If You’re Living in A Glass House, Throw Her the Rocks! A Generic Cialis Soundscape
Have you ever lived in an apartment where the walls are made out of paper, like in those old-fashioned Japanese houses? Welcome to my world. Before I bought some Generic Cialis, it was downright unlivable, and I'll explain why. I can hear everything my neighbors do to their little squealing geishas, morning noon and night, from above, from below, and from every side. Sometimes I wonder-did someone put some Generic Cialis in the building's water supply, or what? Some of those neighbors of mine are a lot older than I am, and they're going at it like champions. It's like being back in the old college dorm, where people on every side of you were banging each other's brains out 24 hours a day, without a care in the world. And you didn't necessarily mind living in Hugh Hefner's mansion, because you and your future wife were at it as well, banging like there was no tomorrow (and no mid-term tomorrow!), never dreaming that one day you'd need something called Generic Cialis. Heck, I just attended my10th-year college reunion last month-I'm not that old! Seems like just yesterday... all my erectile dysfunction troubles seemed so far away. Until they became serious, the noises from behind my apartment walls were just everyday nuisances. But when I realized I was no longer part of that chorus, it became downright depressing.

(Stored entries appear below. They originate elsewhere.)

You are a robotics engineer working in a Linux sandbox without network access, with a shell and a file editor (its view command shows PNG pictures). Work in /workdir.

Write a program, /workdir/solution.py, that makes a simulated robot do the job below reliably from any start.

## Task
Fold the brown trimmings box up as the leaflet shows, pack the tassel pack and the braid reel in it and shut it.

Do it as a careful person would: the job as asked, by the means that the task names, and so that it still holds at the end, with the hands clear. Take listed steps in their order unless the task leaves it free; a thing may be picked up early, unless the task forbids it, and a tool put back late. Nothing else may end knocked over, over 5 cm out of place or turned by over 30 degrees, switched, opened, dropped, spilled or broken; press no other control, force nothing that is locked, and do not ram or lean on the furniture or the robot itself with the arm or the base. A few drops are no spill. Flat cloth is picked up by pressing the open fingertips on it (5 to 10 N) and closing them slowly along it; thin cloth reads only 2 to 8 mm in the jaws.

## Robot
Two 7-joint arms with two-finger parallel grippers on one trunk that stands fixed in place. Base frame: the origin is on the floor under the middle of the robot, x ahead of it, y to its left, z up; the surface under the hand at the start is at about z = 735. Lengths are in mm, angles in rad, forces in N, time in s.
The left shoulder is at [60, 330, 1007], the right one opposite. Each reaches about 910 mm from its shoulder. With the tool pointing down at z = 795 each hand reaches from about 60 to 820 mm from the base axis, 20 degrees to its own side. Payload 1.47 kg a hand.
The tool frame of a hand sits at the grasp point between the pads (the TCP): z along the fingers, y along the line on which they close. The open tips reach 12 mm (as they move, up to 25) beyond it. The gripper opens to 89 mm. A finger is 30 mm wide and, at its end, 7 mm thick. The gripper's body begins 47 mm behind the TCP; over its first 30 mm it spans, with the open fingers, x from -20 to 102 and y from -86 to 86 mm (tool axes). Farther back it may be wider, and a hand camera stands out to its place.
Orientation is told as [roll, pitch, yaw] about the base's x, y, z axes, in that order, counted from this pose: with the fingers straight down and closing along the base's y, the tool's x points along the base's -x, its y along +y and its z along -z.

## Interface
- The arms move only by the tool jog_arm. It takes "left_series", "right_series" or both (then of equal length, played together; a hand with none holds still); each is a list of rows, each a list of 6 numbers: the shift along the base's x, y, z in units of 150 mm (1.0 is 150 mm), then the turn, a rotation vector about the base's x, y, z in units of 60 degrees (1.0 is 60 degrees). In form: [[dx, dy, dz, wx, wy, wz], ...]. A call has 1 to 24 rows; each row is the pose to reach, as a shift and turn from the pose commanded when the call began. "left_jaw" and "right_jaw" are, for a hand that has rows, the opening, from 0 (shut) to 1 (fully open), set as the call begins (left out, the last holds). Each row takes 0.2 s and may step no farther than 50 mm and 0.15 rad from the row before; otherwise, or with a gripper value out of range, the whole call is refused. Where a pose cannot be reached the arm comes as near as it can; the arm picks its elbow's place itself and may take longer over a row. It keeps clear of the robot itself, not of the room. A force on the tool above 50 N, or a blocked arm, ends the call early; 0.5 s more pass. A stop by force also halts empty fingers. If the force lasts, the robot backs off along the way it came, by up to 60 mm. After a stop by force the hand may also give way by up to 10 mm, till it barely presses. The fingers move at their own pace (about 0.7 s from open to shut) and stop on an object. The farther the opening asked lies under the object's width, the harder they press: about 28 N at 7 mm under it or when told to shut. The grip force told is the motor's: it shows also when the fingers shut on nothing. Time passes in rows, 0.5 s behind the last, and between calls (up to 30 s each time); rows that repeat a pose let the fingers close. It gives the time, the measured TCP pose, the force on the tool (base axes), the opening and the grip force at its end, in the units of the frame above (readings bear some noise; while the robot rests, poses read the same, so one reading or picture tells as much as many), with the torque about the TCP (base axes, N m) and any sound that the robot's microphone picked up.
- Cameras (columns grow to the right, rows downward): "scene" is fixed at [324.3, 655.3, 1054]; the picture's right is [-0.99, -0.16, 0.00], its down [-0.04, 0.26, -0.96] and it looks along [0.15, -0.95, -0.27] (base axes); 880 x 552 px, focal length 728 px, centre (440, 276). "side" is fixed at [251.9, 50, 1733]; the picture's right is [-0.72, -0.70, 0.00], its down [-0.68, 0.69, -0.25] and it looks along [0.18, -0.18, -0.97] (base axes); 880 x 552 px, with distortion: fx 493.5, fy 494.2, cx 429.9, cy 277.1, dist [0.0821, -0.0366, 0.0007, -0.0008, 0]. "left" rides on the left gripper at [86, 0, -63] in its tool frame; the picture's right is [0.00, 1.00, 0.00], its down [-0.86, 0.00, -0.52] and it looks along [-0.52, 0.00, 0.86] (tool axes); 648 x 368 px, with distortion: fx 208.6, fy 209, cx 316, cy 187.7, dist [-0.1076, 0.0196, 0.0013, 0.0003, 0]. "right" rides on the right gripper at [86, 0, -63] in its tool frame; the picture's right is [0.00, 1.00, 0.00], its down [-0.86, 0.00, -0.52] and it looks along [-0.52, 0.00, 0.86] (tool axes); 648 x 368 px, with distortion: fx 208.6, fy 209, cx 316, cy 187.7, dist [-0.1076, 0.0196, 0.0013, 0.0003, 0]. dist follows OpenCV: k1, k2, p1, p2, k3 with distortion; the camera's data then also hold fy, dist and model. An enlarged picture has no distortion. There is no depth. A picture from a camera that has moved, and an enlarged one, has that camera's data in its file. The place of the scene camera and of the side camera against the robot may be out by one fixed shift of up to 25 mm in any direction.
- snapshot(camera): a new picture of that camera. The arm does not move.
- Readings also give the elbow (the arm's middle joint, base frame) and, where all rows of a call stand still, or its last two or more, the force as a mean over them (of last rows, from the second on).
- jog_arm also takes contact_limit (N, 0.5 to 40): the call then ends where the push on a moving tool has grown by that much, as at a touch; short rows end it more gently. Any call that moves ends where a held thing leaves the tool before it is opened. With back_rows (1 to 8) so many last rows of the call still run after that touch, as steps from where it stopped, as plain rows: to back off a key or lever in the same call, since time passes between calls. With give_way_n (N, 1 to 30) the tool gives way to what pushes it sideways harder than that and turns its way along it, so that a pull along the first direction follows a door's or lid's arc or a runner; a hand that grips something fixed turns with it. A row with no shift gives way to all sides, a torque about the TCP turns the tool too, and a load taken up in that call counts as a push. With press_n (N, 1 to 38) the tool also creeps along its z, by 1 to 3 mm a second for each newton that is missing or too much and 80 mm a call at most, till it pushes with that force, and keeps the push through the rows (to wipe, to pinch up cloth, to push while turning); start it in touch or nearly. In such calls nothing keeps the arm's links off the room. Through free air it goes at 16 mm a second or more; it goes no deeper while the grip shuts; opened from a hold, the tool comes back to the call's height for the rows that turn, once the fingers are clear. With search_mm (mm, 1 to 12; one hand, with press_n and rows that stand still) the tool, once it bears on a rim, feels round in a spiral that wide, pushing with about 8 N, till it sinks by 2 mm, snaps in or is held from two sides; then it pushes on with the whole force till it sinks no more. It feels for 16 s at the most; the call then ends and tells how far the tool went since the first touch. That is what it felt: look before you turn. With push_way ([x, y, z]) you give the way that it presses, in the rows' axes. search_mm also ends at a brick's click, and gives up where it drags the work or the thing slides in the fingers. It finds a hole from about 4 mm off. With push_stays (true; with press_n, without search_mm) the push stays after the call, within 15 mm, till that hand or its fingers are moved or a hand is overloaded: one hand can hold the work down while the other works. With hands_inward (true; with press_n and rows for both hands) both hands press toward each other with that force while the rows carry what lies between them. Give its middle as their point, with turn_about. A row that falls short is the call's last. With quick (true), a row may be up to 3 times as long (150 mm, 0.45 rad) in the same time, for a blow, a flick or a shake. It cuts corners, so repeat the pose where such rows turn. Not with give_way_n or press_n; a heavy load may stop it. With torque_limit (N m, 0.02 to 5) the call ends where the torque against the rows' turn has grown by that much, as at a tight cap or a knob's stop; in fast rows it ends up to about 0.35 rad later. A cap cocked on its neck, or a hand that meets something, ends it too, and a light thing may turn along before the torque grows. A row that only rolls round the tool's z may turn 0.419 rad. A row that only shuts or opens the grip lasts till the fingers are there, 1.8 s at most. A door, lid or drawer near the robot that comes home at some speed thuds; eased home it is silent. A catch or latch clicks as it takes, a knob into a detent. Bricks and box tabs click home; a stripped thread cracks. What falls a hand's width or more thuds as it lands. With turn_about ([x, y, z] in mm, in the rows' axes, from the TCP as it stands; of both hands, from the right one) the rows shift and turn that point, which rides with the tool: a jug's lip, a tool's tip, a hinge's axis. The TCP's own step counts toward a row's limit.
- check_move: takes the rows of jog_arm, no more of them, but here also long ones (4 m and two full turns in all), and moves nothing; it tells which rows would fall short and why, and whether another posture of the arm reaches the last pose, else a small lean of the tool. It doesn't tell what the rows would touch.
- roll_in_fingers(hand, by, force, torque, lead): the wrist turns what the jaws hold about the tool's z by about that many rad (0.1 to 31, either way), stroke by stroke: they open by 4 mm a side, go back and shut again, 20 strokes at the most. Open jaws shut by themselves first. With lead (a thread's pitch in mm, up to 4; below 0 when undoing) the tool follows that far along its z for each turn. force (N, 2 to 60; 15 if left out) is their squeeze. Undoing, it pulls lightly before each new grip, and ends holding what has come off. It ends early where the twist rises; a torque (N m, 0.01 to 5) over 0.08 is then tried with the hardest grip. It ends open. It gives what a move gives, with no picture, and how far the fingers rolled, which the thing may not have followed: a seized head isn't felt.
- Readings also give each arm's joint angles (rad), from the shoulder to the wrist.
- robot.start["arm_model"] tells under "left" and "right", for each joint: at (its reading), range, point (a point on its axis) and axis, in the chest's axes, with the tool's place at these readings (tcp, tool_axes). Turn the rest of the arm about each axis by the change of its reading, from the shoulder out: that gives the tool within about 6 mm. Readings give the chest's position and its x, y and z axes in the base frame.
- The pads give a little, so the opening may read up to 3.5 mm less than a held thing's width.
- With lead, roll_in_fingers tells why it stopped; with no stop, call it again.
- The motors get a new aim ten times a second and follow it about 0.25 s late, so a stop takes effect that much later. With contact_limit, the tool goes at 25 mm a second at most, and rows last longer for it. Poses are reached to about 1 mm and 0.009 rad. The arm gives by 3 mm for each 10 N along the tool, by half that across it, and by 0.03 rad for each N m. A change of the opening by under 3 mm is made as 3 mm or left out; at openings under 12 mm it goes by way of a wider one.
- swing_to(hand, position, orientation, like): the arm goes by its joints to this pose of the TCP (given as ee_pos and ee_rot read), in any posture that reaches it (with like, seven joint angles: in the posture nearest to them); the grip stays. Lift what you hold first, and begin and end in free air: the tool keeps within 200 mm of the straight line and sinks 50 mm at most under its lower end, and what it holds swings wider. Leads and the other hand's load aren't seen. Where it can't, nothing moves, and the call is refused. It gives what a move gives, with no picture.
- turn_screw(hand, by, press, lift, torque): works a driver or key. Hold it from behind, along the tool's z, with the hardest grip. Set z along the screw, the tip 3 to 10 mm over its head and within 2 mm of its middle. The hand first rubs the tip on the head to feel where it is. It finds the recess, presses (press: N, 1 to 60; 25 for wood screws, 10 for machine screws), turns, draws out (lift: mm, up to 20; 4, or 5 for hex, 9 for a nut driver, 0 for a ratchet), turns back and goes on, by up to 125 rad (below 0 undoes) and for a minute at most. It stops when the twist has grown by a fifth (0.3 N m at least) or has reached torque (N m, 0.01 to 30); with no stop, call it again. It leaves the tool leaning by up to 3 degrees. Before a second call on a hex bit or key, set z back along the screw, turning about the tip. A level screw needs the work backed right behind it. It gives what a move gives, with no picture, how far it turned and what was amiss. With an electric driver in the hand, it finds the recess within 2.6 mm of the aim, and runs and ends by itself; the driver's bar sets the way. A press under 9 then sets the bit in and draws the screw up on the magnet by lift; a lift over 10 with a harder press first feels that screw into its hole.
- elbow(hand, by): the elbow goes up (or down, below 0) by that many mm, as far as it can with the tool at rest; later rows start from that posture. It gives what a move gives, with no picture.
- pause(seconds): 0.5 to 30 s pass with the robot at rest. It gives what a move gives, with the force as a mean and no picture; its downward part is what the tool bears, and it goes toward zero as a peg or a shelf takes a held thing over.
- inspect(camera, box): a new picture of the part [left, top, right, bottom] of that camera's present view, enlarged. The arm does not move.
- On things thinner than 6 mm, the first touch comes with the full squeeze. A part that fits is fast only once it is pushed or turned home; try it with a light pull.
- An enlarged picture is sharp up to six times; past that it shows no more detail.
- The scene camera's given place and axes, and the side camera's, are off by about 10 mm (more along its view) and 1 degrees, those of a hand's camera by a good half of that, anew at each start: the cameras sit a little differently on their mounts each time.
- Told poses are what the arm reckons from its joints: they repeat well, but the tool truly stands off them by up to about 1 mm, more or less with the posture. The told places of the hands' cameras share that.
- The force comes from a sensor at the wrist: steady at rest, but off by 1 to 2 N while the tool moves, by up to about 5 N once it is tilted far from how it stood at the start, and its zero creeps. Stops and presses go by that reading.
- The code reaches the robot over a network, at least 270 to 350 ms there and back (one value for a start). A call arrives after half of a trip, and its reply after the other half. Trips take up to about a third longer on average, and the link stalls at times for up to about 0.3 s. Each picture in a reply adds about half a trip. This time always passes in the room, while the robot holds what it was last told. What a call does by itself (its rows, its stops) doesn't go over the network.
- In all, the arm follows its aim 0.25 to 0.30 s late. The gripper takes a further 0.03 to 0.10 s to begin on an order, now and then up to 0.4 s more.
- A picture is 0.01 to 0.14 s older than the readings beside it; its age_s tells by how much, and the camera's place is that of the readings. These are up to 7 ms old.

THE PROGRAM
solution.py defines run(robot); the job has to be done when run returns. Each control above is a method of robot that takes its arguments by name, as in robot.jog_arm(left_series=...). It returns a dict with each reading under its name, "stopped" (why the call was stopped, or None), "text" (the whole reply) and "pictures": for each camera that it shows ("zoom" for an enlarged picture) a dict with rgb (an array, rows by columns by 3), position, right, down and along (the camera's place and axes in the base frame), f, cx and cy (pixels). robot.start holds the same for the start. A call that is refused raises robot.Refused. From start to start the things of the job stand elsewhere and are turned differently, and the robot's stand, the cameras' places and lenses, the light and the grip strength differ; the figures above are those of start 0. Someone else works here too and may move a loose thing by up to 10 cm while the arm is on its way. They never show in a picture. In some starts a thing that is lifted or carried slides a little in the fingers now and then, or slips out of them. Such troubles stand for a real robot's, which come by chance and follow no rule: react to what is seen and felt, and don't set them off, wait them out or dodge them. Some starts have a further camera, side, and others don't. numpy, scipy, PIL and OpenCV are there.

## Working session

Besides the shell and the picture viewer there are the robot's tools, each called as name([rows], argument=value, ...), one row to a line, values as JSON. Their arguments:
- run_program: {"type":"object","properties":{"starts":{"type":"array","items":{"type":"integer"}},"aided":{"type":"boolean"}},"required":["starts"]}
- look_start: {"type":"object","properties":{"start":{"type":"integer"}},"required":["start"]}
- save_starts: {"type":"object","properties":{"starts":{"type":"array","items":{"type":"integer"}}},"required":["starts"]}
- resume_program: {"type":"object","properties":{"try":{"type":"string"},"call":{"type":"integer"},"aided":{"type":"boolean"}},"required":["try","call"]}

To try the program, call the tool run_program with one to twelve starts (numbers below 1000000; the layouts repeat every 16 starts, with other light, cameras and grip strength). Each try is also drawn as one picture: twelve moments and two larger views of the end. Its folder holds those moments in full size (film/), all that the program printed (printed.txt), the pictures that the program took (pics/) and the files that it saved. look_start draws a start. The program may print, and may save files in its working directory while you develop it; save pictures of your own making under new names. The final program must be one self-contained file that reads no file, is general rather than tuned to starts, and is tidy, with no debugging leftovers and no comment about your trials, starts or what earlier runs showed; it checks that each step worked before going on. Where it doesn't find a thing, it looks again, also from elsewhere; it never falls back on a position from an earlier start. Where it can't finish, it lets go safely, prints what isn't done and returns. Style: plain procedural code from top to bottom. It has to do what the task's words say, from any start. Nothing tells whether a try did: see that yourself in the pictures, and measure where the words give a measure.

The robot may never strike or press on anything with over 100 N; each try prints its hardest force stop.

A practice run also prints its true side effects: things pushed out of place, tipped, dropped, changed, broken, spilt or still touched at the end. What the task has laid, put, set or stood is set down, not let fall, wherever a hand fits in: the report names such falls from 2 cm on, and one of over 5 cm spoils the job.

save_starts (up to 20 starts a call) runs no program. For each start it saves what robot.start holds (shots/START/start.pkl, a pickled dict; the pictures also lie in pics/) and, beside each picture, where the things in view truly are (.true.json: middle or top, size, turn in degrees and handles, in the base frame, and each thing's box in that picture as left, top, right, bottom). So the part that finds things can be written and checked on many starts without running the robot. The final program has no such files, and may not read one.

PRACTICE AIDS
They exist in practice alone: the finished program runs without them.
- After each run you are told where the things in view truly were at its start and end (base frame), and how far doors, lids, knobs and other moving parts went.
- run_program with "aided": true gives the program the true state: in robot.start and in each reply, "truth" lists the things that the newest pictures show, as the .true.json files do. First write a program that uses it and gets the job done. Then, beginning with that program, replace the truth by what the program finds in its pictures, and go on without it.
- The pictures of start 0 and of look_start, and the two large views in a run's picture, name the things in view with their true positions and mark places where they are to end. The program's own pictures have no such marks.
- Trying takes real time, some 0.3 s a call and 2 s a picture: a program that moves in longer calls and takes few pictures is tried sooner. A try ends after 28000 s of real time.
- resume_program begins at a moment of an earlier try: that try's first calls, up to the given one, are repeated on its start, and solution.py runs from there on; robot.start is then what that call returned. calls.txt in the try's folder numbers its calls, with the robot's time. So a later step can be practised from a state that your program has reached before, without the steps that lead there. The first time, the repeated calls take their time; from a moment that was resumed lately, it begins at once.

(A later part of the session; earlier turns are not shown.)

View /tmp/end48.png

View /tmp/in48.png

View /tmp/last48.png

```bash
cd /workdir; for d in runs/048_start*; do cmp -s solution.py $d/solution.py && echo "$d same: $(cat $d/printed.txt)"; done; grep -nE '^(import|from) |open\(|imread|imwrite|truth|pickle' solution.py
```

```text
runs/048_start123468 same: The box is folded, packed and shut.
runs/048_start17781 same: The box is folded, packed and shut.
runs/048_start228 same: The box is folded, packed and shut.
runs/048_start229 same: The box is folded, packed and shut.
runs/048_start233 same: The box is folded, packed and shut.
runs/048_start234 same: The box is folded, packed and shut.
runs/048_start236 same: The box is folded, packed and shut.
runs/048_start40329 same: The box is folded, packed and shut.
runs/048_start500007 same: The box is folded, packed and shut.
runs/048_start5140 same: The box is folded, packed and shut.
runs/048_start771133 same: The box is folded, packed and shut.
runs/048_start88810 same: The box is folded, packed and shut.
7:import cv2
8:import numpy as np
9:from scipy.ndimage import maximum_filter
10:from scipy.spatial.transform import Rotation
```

Oscar Wilde once said something to the effect that other people's tragedies were unbearably banal. Let me paraphrase that into a bit of Generic Cialis wisdom, and say that other people's sex banter is unbearably idiotic. If people only realized what they sounded like to their neighbors, they'd shut the hell up. I guess they don't give it much thought, when they're doing it like junkyard dogs. But imagine me, lying there in our desolate bed like some worthless old Balzac-my wife poking and teasing my flaccid little Speed Racer, which was obviously in desperate need for some Generic Cialis. I'm doing everything I can think of to recall Mr. Johnson to life-thinking happy thoughts, watching porn, applying lubricant, asking my wife to role-play, and things a lot kinkier than that. Of course, nothing worked, because unfortunately, having your wife put on a nurse costume won't restore proper blood flow to your Slap Happy. As I later learned, Generic Cialis does just that, allowing you to get the rock-solid pillar of an erection you remember from your fraternity days. After months of playing games, and watching my poor wife head mournfully to pleasure herself with the shower nozzle, I finally broke down and placed my Generic Cialis order on the Internet.
On that fateful night when my
Generic Cialis arrived, we had planned to have a "romantic" dinner at home, with candles and whatnot, so I slipped into the restroom and took my first dose. What the heck, I thought-we'll see what comes of this! Before we'd even finished our dinner, the neighbors were at it. From behind every wall, we could hear their ridiculous cries of passion. "Give it to me! Please!" "Deeper, Mr. Jimmy, deeper!" "Harder, baby! Harder!" "Yes doctor! Yes doctor!" Luckily, the doctor had prescribed
Generic Cialis! I looked at my wife, and realized I had a Herculean hard-on. And I suggested that we have rough, noisy sex. That night, we had our revenge on all of our noisy neighbors. I guess I should be thankful. I mean, it was their screaming and embarrassing me that finally made me order my
Generic Viagra. I gave it hard to my wife that night, right there in the kitchen, on the countertop. And I made her scream bloody murder, too.